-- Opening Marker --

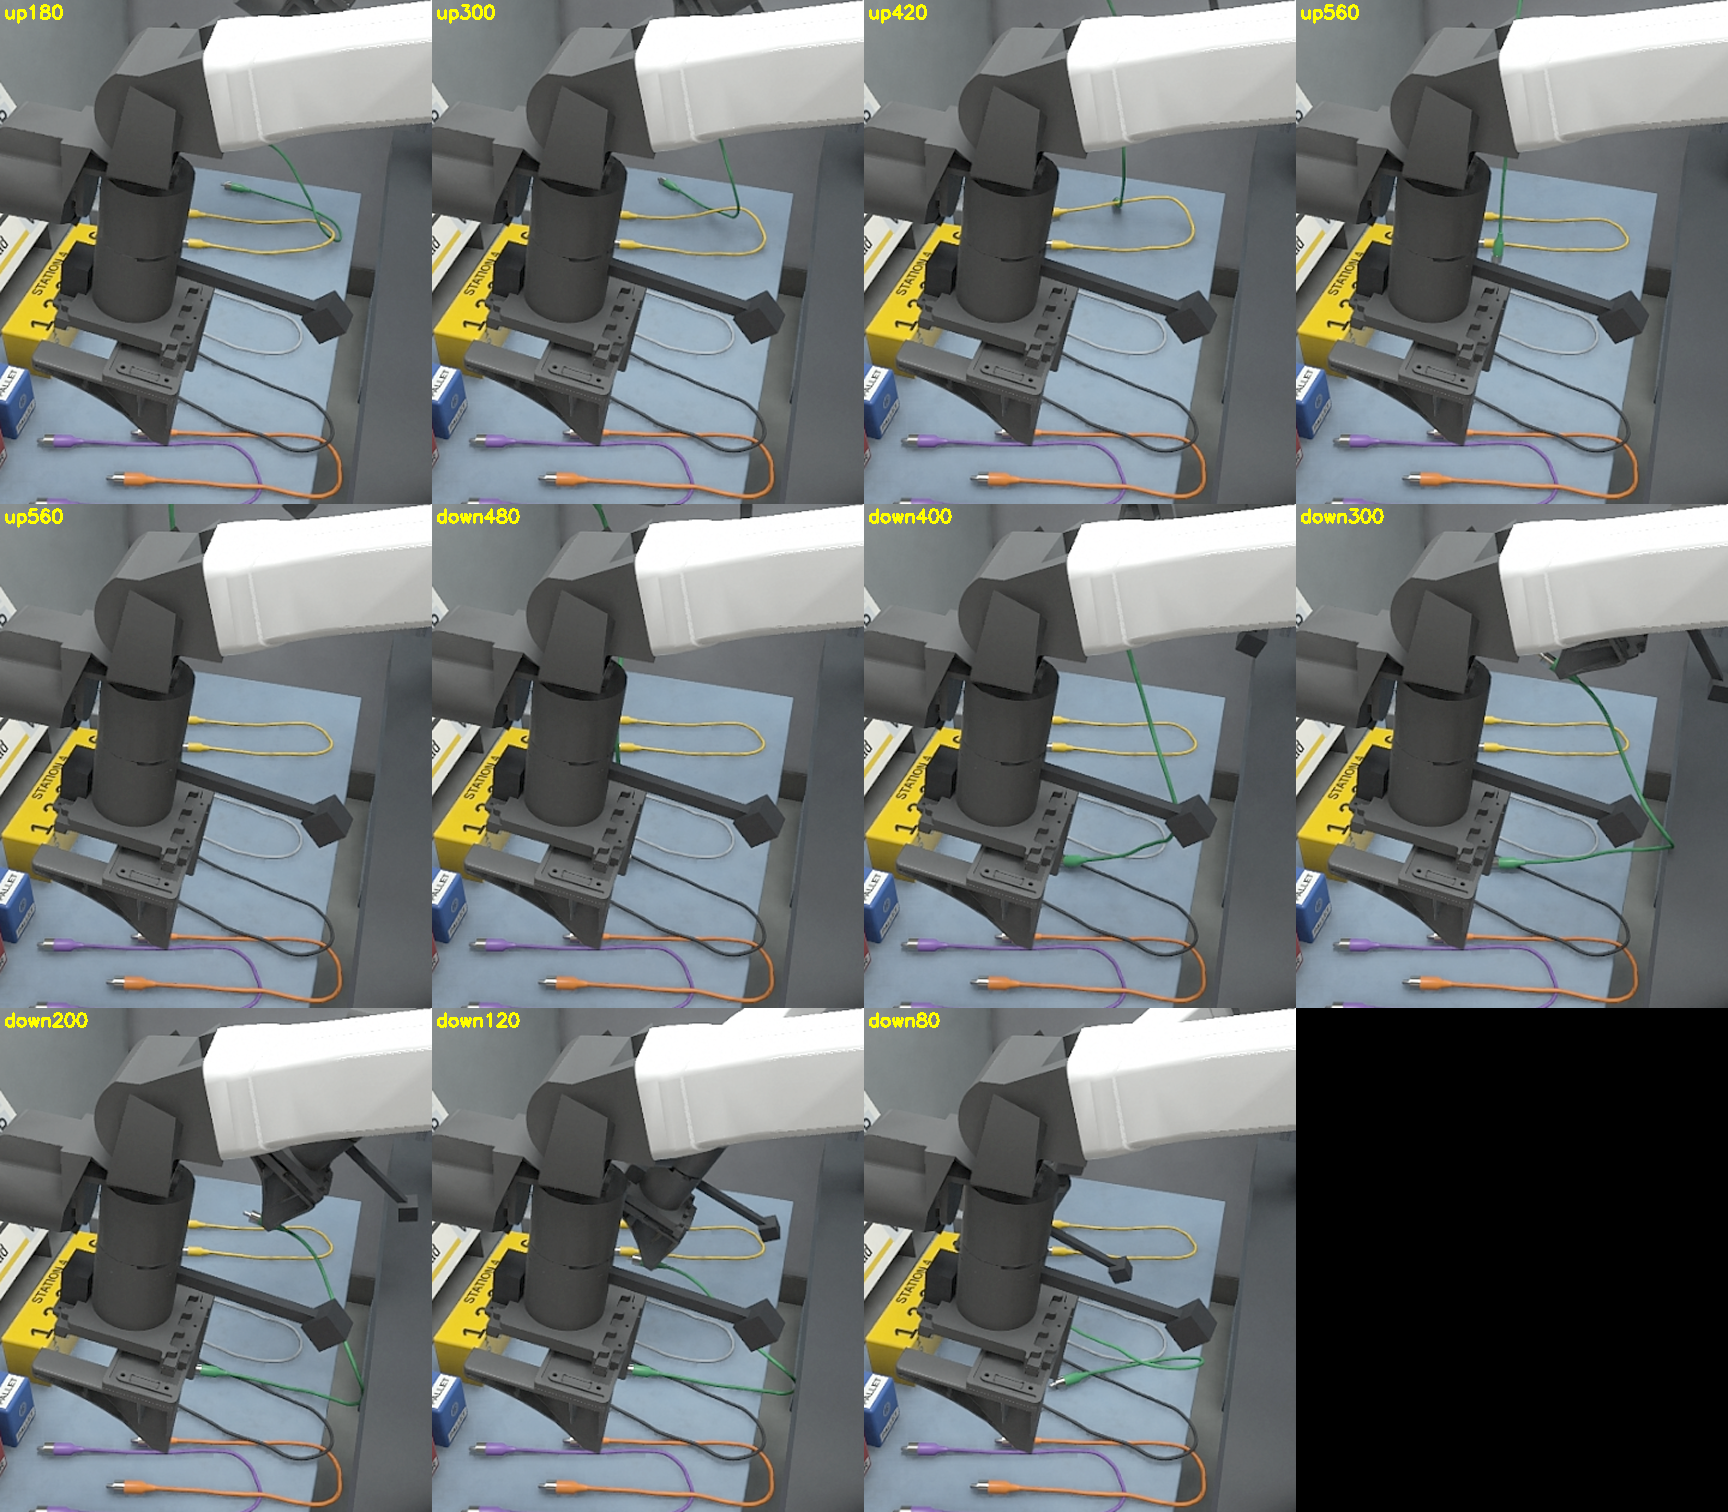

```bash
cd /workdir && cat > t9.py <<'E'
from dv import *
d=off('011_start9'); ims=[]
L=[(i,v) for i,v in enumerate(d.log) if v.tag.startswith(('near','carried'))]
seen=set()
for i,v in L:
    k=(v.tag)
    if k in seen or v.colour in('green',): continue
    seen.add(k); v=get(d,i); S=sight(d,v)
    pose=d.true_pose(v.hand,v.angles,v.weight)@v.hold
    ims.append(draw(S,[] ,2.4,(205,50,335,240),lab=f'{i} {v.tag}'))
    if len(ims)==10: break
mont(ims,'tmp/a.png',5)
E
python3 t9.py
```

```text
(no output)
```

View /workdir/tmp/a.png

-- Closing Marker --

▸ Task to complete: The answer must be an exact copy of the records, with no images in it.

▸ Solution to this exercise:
```bash
cd /workdir && cat > t9.py <<'E'
from dv import *
d=off('011_start9'); ims=[]
L=[(i,v) for i,v in enumerate(d.log) if v.tag.startswith(('near','carried'))]
seen=set()
for i,v in L:
    k=(v.tag)
    if k in seen or v.colour in('green',): continue
    seen.add(k); v=get(d,i); S=sight(d,v)
    pose=d.true_pose(v.hand,v.angles,v.weight)@v.hold
    ims.append(draw(S,[] ,2.4,(205,50,335,240),lab=f'{i} {v.tag}'))
    if len(ims)==10: break
mont(ims,'tmp/a.png',5)
E
python3 t9.py
```

```text
(no output)
```

View /workdir/tmp/a.png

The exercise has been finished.